Dessa maneira, Trinity e Neo são ressuscitados para combater os bots da extrema direita, mas, diferentemente da primeira trilogia, dessa vez a luta do casal não será construída a base de tiros e bombas, mas sim a partir da amizade, do amor e da esperança.
Alguns podem considerar tal opção piegas, mas diante do caos – e Trinity e Neo querem combater o caos – e de líderes que pregam o armamento massivo, Lana Wachowski percebeu que a Matrix se recriou ainda mais sofisticada nos mecanismos de controle e que dessa vez, pior do que nas outras, colocou os regimes democráticos em vias de extinção.

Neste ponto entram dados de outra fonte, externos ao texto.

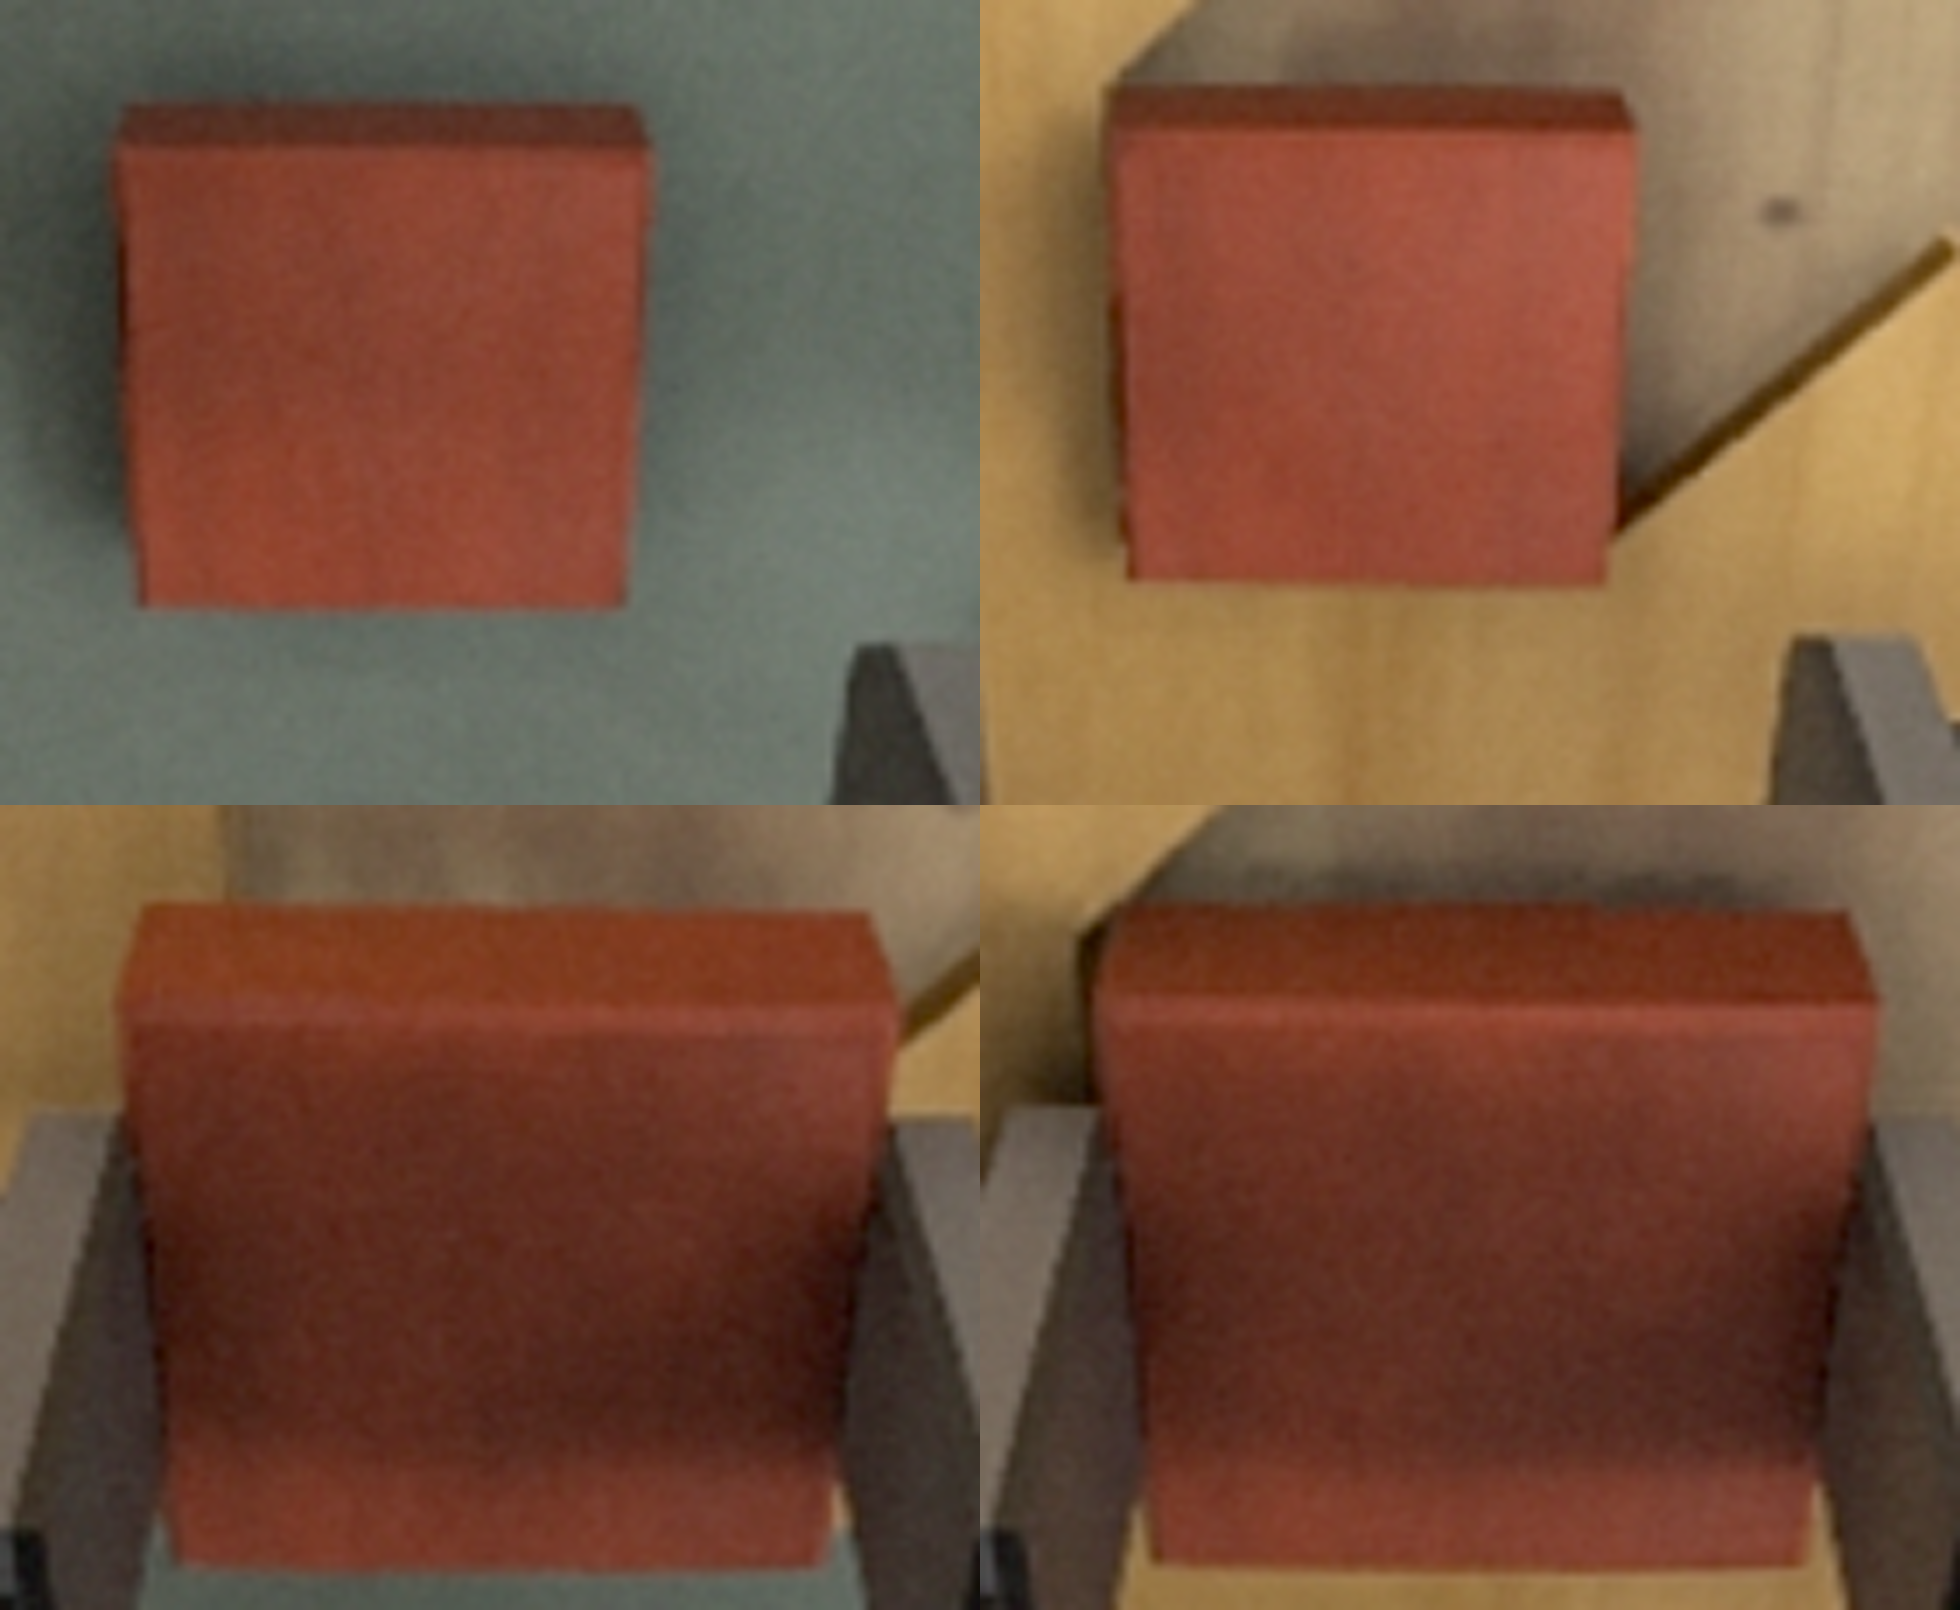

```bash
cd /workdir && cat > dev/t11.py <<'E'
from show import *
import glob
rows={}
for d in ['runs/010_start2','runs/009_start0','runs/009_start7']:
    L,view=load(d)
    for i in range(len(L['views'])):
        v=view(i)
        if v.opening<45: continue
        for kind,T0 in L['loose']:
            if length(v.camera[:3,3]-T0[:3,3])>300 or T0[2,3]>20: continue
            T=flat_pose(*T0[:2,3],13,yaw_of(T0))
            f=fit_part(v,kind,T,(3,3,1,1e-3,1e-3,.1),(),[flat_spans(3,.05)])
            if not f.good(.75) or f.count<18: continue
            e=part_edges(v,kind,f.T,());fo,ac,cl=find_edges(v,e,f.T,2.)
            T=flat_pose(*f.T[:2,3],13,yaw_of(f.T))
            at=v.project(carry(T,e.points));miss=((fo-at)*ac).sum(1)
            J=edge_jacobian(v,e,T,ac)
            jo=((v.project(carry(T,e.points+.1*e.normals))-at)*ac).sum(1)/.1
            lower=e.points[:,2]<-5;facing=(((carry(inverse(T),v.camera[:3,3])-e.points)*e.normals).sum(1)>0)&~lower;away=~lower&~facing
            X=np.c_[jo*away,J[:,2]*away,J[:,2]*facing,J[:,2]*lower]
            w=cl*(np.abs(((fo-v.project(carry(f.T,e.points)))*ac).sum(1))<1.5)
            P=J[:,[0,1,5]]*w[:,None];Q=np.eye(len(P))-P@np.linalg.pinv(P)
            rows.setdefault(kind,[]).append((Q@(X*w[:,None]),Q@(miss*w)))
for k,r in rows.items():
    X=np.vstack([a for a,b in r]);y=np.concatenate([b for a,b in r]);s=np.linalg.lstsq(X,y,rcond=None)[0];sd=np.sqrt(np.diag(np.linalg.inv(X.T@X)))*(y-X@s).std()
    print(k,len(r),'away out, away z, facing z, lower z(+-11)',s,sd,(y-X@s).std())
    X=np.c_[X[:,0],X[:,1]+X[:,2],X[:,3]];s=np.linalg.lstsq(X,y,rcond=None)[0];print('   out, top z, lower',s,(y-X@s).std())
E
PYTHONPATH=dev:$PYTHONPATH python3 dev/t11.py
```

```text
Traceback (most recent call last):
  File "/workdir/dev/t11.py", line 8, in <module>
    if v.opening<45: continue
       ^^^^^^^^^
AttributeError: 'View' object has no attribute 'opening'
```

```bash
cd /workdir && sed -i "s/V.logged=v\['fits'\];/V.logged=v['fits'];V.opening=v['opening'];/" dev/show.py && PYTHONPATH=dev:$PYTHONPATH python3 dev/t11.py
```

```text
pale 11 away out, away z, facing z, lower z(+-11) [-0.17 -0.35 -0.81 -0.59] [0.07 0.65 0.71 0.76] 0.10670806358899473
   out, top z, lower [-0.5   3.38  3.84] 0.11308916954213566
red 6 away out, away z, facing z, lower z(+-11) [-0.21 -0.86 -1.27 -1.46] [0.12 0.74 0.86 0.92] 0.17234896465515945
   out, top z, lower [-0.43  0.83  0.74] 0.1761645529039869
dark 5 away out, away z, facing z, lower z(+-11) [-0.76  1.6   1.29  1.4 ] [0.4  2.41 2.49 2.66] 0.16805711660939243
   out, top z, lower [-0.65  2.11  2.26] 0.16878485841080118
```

Por fim, Matrix Ressurections não é um filme de respostas, é uma ponta trazer Neo e Trinity, mas que conseguiu ir além do seu público fiel e abrir portas de diálogo com a atual geração e deixa pistas para novos capítulos da saga… a Warner já disse: se Lana quiser, pode fazer um quinto filme. Resta aguardar e esperar, e no caso de alguns, torcer.